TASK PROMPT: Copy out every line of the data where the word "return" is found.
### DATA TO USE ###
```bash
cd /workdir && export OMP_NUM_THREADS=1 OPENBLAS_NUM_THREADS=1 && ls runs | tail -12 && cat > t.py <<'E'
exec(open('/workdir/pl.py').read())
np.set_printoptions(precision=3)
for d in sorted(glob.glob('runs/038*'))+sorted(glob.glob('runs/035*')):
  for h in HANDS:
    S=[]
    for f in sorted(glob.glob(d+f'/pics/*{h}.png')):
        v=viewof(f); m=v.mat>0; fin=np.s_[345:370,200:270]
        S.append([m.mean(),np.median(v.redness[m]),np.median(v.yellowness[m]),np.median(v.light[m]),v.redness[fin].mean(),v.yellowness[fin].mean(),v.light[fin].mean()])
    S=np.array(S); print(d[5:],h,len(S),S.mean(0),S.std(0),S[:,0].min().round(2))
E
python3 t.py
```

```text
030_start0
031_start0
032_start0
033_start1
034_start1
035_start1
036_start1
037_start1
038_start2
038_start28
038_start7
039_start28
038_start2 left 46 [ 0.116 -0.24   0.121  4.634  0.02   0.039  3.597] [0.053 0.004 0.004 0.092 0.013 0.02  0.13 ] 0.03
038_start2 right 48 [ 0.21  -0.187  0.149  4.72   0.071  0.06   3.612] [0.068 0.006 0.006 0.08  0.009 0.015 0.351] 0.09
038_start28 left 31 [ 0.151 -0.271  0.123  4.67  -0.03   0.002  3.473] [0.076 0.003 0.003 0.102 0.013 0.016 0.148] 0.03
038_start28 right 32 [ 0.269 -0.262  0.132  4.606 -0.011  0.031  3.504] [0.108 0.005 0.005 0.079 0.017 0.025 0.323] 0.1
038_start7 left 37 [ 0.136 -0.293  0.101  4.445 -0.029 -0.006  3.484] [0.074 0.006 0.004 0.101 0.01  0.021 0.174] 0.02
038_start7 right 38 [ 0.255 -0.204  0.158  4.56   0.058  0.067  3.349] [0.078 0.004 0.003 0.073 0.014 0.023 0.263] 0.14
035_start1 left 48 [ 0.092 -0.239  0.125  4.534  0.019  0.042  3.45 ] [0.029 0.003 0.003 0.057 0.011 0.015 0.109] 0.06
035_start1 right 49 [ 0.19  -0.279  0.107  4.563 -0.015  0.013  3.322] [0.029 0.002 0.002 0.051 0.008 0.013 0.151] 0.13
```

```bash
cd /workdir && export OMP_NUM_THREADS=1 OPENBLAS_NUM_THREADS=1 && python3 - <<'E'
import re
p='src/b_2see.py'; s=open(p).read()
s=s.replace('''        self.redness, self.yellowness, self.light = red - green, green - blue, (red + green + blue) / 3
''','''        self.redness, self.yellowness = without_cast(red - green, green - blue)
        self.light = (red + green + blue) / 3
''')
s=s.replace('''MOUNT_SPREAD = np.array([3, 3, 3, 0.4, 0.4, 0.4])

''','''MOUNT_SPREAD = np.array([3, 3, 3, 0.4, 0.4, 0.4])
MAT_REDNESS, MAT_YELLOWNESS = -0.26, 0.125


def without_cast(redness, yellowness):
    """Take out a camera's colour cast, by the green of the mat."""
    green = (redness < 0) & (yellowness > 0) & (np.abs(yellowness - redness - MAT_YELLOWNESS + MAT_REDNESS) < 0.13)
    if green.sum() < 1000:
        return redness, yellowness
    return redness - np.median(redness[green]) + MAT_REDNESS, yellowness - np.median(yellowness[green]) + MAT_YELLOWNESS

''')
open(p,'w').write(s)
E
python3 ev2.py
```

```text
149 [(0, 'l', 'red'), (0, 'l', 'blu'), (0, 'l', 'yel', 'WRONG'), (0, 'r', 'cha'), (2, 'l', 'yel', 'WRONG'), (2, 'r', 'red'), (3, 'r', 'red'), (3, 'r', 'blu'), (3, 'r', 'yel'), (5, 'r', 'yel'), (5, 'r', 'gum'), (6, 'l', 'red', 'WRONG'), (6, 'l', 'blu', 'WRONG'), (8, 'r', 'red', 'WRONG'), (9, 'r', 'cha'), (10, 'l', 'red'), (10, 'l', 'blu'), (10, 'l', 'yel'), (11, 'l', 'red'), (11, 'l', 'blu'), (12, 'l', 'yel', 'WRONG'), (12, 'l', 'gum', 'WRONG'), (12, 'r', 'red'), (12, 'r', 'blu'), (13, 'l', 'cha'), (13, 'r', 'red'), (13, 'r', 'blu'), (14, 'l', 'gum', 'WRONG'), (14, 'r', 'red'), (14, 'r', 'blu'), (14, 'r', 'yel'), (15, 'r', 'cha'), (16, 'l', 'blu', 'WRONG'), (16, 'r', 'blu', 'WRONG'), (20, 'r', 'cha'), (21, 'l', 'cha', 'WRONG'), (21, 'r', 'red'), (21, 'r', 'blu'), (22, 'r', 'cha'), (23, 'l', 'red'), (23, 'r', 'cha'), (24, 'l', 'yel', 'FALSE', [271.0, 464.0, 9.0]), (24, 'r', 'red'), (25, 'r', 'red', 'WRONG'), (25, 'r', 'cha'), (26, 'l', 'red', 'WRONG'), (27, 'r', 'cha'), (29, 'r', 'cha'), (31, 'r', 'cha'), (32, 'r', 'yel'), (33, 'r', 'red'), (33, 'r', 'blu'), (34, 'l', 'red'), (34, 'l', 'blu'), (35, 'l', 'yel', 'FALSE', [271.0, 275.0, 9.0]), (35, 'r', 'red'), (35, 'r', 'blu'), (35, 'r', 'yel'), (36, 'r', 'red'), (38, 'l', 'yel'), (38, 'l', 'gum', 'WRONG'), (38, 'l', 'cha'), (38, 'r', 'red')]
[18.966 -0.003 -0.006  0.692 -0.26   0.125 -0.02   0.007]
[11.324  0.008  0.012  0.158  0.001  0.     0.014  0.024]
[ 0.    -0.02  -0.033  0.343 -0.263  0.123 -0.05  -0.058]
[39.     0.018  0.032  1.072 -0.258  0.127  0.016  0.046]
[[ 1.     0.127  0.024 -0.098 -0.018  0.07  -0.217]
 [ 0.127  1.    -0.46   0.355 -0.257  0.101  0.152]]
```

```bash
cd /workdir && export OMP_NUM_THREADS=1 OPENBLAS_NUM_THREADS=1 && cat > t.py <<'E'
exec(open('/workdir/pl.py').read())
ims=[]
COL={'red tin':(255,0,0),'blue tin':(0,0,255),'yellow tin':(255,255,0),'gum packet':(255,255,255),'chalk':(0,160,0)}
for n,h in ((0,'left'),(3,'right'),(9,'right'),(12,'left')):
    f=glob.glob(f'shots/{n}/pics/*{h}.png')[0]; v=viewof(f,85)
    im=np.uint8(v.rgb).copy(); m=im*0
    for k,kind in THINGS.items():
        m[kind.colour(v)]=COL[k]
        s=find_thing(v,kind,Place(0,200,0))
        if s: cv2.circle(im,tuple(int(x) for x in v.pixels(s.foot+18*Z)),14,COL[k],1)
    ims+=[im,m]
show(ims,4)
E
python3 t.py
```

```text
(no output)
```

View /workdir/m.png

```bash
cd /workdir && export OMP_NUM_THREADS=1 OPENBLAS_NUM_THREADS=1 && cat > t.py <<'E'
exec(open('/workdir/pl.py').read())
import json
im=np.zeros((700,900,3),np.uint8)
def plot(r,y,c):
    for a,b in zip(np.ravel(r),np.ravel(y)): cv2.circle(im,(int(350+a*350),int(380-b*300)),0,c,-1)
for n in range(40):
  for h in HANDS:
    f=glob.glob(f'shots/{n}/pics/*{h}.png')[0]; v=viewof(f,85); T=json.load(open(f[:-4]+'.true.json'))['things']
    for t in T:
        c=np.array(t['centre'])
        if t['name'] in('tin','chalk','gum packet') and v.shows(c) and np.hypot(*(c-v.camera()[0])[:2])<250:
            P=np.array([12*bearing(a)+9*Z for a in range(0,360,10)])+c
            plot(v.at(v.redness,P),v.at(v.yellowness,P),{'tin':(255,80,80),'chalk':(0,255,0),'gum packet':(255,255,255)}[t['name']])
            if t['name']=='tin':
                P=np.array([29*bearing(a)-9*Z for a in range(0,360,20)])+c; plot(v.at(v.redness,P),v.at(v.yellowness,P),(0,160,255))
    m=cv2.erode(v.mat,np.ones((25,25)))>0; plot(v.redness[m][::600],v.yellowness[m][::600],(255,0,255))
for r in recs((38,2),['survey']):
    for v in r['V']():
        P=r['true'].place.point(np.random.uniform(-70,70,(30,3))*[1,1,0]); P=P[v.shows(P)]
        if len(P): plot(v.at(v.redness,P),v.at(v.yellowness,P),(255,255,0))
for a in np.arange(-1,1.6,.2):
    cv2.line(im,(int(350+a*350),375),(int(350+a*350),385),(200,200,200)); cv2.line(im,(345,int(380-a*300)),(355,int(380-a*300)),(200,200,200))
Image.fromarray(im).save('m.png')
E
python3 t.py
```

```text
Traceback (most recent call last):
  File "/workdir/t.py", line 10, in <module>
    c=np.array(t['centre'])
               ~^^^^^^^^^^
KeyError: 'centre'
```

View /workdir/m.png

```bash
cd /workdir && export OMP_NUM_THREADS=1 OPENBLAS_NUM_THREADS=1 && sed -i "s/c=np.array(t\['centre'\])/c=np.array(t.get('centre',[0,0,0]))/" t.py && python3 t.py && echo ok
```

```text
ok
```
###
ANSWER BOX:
        return redness, yellowness
    return redness - np.median(redness[green]) + MAT_REDNESS, yellowness - np.median(yellowness[green]) + MAT_YELLOWNESS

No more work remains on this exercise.